Creating new processing plants to increase competition is difficult because most traditional financiers look at packing houses with concern, Beymer said.

“It’s difficult to turn a profit in the first few years as a meat packer,” he said. “So the rates will be high, or (financiers) will pass.”

Brunson agreed there aren’t enough meat processors.

“It’s hard to get (the meat) processed in the fact that you have to plan a head,” about a year ahead, she said, adding that they take their cattle to different facilities depending on the specific uses for the meat. They sell meat with a USDA stamp at their farm store or in grocery stores, and that’s processed at a facility in Mineola. On Monday they were taking a Beefalo to the Rail 19 custom meat processing facility near Emory and Sulpur Springs for two people who purchased directly from the farm.

“I think the big problem is we’re just trying to let people know how import it is to buy locally. If they just tried local meat they would know the difference,” Brunson said.

Lack of labor is another factor impacting the industry, Beymer said.

“It doesn’t matter if you’re a big four or mom and pop, labor is a big issue,” he said. “Starting wages are pretty high, but it’s physical, and not a lot of people want to take it. It’s a high turnover industry.”

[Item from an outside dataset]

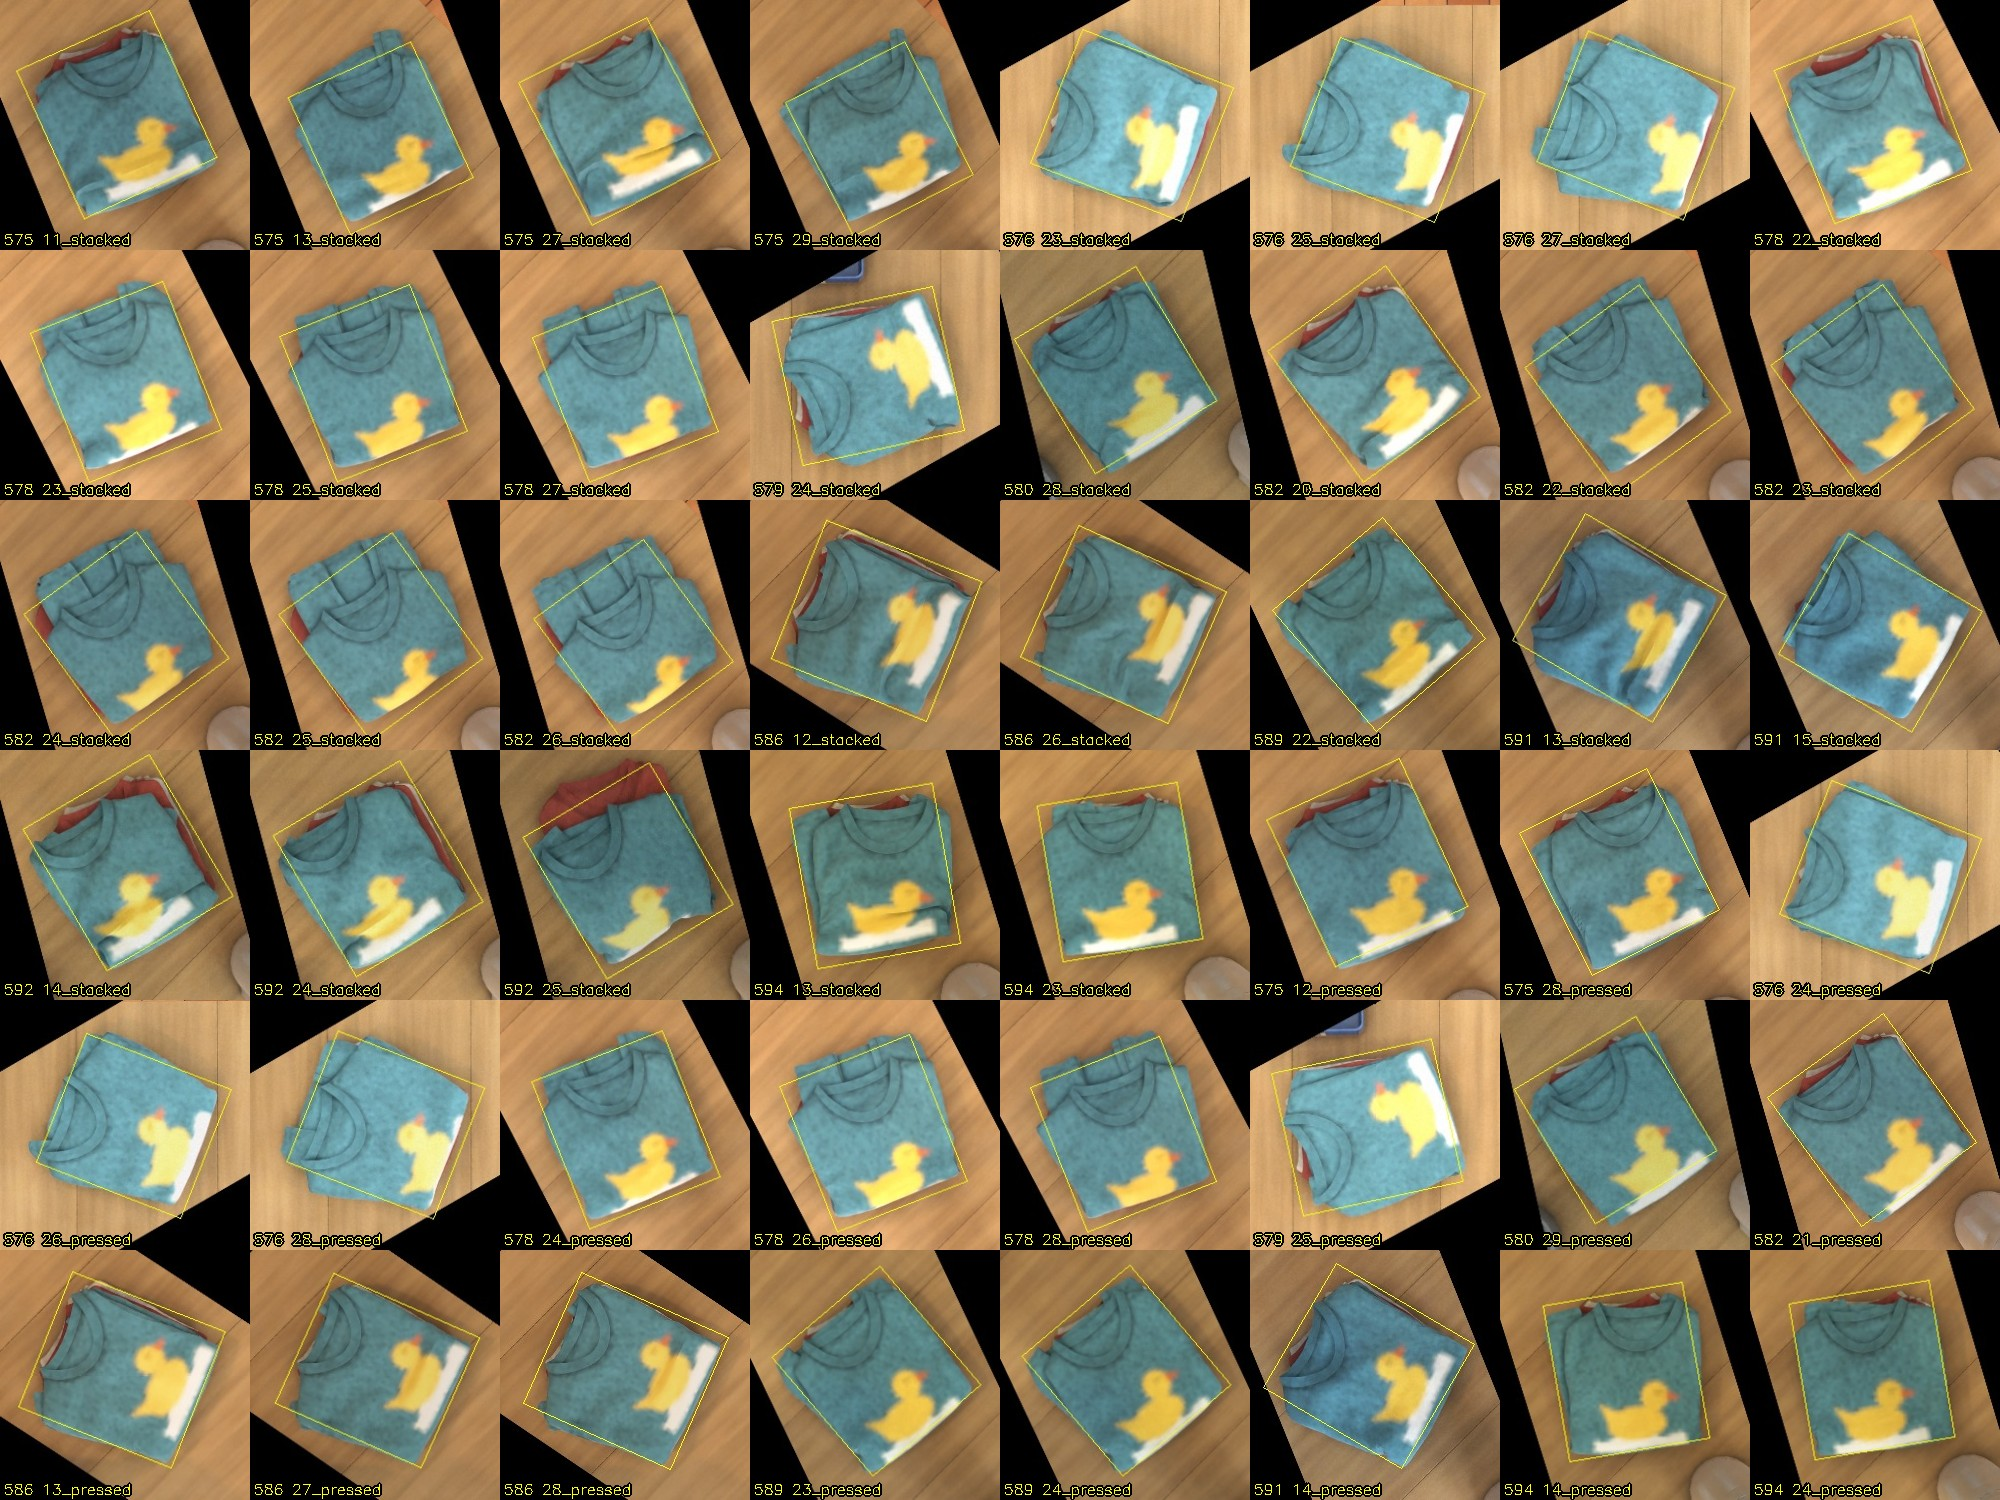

To combat this turnover, the Biden administration is allocating $100 million f the $1 billion to support and create a pipeline of skilled, experienced workers, Vilsack said. This move will help expand the workforce in rural America.

These actions will help repair the “distorted” market, Biden said.

“I’ve said it before and I’ll say it again: Capitalism without competition isn’t capitalism. It’s exploitation,” he said.